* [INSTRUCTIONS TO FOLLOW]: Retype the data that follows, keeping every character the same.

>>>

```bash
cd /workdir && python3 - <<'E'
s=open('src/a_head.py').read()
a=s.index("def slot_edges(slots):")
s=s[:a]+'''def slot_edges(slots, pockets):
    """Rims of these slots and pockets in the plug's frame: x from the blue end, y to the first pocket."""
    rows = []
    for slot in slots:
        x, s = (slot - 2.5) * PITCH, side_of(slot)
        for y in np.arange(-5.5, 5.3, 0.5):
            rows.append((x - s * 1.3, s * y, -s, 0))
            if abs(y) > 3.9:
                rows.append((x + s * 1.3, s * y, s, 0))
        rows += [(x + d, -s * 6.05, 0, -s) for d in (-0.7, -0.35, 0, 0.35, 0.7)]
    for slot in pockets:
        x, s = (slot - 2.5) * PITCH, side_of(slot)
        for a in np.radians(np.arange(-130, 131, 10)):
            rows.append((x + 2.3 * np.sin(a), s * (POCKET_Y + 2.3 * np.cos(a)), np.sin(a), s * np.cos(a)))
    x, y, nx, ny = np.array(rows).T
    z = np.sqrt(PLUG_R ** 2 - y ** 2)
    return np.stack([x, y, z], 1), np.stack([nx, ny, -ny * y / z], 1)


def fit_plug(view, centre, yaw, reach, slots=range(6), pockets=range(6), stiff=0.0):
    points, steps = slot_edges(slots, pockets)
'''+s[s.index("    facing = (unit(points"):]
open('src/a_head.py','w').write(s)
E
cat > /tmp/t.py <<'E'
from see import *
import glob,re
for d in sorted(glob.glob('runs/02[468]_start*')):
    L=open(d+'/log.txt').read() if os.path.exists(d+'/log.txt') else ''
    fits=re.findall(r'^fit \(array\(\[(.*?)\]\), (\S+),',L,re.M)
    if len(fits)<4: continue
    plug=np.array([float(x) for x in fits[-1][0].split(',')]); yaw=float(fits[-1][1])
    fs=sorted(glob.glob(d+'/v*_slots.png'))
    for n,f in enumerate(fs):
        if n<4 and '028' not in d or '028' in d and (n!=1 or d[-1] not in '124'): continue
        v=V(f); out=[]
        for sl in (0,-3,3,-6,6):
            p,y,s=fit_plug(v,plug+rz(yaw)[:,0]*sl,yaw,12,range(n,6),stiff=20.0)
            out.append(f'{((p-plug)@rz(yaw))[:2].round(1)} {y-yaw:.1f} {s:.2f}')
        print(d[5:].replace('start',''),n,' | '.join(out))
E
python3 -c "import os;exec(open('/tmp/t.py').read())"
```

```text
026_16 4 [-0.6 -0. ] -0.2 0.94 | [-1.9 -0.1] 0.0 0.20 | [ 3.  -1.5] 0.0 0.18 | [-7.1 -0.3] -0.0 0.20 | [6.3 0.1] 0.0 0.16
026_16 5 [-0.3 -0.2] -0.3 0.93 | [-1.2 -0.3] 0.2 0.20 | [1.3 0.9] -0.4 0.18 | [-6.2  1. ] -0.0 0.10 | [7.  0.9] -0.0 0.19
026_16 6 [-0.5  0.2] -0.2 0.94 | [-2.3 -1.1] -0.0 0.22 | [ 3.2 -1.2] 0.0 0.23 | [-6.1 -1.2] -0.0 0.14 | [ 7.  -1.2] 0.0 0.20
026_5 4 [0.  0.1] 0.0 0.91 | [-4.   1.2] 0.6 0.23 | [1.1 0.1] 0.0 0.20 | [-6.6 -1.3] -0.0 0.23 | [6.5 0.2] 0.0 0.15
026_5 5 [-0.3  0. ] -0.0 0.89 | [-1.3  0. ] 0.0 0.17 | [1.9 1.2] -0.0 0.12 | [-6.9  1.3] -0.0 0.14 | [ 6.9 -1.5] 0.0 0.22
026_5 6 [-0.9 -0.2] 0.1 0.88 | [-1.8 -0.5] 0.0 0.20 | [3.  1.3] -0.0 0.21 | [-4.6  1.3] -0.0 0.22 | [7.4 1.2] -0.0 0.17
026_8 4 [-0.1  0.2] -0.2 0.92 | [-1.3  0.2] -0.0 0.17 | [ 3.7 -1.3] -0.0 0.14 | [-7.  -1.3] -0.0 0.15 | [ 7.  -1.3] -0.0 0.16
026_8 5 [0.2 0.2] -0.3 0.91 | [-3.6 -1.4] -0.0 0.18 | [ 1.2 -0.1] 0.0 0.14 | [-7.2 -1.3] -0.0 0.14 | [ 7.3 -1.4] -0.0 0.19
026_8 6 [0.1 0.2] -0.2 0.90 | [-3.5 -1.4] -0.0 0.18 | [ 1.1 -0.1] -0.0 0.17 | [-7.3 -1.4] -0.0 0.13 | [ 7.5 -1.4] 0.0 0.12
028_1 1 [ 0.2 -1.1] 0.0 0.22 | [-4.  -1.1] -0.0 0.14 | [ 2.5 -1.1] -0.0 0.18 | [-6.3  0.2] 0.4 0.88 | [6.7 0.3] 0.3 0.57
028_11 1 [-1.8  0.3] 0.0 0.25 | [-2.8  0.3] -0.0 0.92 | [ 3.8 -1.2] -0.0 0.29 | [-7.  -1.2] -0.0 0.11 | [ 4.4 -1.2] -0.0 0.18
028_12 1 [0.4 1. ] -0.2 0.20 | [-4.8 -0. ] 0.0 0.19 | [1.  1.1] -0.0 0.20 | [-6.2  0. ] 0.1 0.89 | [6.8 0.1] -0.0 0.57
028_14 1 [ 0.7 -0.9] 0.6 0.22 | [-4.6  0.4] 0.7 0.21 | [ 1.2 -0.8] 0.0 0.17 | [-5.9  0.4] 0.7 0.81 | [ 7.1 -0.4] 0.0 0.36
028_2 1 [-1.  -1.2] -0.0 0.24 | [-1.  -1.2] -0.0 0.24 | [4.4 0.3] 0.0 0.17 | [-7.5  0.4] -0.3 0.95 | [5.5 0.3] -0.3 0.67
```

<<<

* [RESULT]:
```bash
cd /workdir && python3 - <<'E'
s=open('src/a_head.py').read()
a=s.index("def slot_edges(slots):")
s=s[:a]+'''def slot_edges(slots, pockets):
    """Rims of these slots and pockets in the plug's frame: x from the blue end, y to the first pocket."""
    rows = []
    for slot in slots:
        x, s = (slot - 2.5) * PITCH, side_of(slot)
        for y in np.arange(-5.5, 5.3, 0.5):
            rows.append((x - s * 1.3, s * y, -s, 0))
            if abs(y) > 3.9:
                rows.append((x + s * 1.3, s * y, s, 0))
        rows += [(x + d, -s * 6.05, 0, -s) for d in (-0.7, -0.35, 0, 0.35, 0.7)]
    for slot in pockets:
        x, s = (slot - 2.5) * PITCH, side_of(slot)
        for a in np.radians(np.arange(-130, 131, 10)):
            rows.append((x + 2.3 * np.sin(a), s * (POCKET_Y + 2.3 * np.cos(a)), np.sin(a), s * np.cos(a)))
    x, y, nx, ny = np.array(rows).T
    z = np.sqrt(PLUG_R ** 2 - y ** 2)
    return np.stack([x, y, z], 1), np.stack([nx, ny, -ny * y / z], 1)


def fit_plug(view, centre, yaw, reach, slots=range(6), pockets=range(6), stiff=0.0):
    points, steps = slot_edges(slots, pockets)
'''+s[s.index("    facing = (unit(points"):]
open('src/a_head.py','w').write(s)
E
cat > /tmp/t.py <<'E'
from see import *
import glob,re
for d in sorted(glob.glob('runs/02[468]_start*')):
    L=open(d+'/log.txt').read() if os.path.exists(d+'/log.txt') else ''
    fits=re.findall(r'^fit \(array\(\[(.*?)\]\), (\S+),',L,re.M)
    if len(fits)<4: continue
    plug=np.array([float(x) for x in fits[-1][0].split(',')]); yaw=float(fits[-1][1])
    fs=sorted(glob.glob(d+'/v*_slots.png'))
    for n,f in enumerate(fs):
        if n<4 and '028' not in d or '028' in d and (n!=1 or d[-1] not in '124'): continue
        v=V(f); out=[]
        for sl in (0,-3,3,-6,6):
            p,y,s=fit_plug(v,plug+rz(yaw)[:,0]*sl,yaw,12,range(n,6),stiff=20.0)
            out.append(f'{((p-plug)@rz(yaw))[:2].round(1)} {y-yaw:.1f} {s:.2f}')
        print(d[5:].replace('start',''),n,' | '.join(out))
E
python3 -c "import os;exec(open('/tmp/t.py').read())"
```

```text
026_16 4 [-0.6 -0. ] -0.2 0.94 | [-1.9 -0.1] 0.0 0.20 | [ 3.  -1.5] 0.0 0.18 | [-7.1 -0.3] -0.0 0.20 | [6.3 0.1] 0.0 0.16
026_16 5 [-0.3 -0.2] -0.3 0.93 | [-1.2 -0.3] 0.2 0.20 | [1.3 0.9] -0.4 0.18 | [-6.2  1. ] -0.0 0.10 | [7.  0.9] -0.0 0.19
026_16 6 [-0.5  0.2] -0.2 0.94 | [-2.3 -1.1] -0.0 0.22 | [ 3.2 -1.2] 0.0 0.23 | [-6.1 -1.2] -0.0 0.14 | [ 7.  -1.2] 0.0 0.20
026_5 4 [0.  0.1] 0.0 0.91 | [-4.   1.2] 0.6 0.23 | [1.1 0.1] 0.0 0.20 | [-6.6 -1.3] -0.0 0.23 | [6.5 0.2] 0.0 0.15
026_5 5 [-0.3  0. ] -0.0 0.89 | [-1.3  0. ] 0.0 0.17 | [1.9 1.2] -0.0 0.12 | [-6.9  1.3] -0.0 0.14 | [ 6.9 -1.5] 0.0 0.22
026_5 6 [-0.9 -0.2] 0.1 0.88 | [-1.8 -0.5] 0.0 0.20 | [3.  1.3] -0.0 0.21 | [-4.6  1.3] -0.0 0.22 | [7.4 1.2] -0.0 0.17
026_8 4 [-0.1  0.2] -0.2 0.92 | [-1.3  0.2] -0.0 0.17 | [ 3.7 -1.3] -0.0 0.14 | [-7.  -1.3] -0.0 0.15 | [ 7.  -1.3] -0.0 0.16
026_8 5 [0.2 0.2] -0.3 0.91 | [-3.6 -1.4] -0.0 0.18 | [ 1.2 -0.1] 0.0 0.14 | [-7.2 -1.3] -0.0 0.14 | [ 7.3 -1.4] -0.0 0.19
026_8 6 [0.1 0.2] -0.2 0.90 | [-3.5 -1.4] -0.0 0.18 | [ 1.1 -0.1] -0.0 0.17 | [-7.3 -1.4] -0.0 0.13 | [ 7.5 -1.4] 0.0 0.12
028_1 1 [ 0.2 -1.1] 0.0 0.22 | [-4.  -1.1] -0.0 0.14 | [ 2.5 -1.1] -0.0 0.18 | [-6.3  0.2] 0.4 0.88 | [6.7 0.3] 0.3 0.57
028_11 1 [-1.8  0.3] 0.0 0.25 | [-2.8  0.3] -0.0 0.92 | [ 3.8 -1.2] -0.0 0.29 | [-7.  -1.2] -0.0 0.11 | [ 4.4 -1.2] -0.0 0.18
028_12 1 [0.4 1. ] -0.2 0.20 | [-4.8 -0. ] 0.0 0.19 | [1.  1.1] -0.0 0.20 | [-6.2  0. ] 0.1 0.89 | [6.8 0.1] -0.0 0.57
028_14 1 [ 0.7 -0.9] 0.6 0.22 | [-4.6  0.4] 0.7 0.21 | [ 1.2 -0.8] 0.0 0.17 | [-5.9  0.4] 0.7 0.81 | [ 7.1 -0.4] 0.0 0.36
028_2 1 [-1.  -1.2] -0.0 0.24 | [-1.  -1.2] -0.0 0.24 | [4.4 0.3] 0.0 0.17 | [-7.5  0.4] -0.3 0.95 | [5.5 0.3] -0.3 0.67
```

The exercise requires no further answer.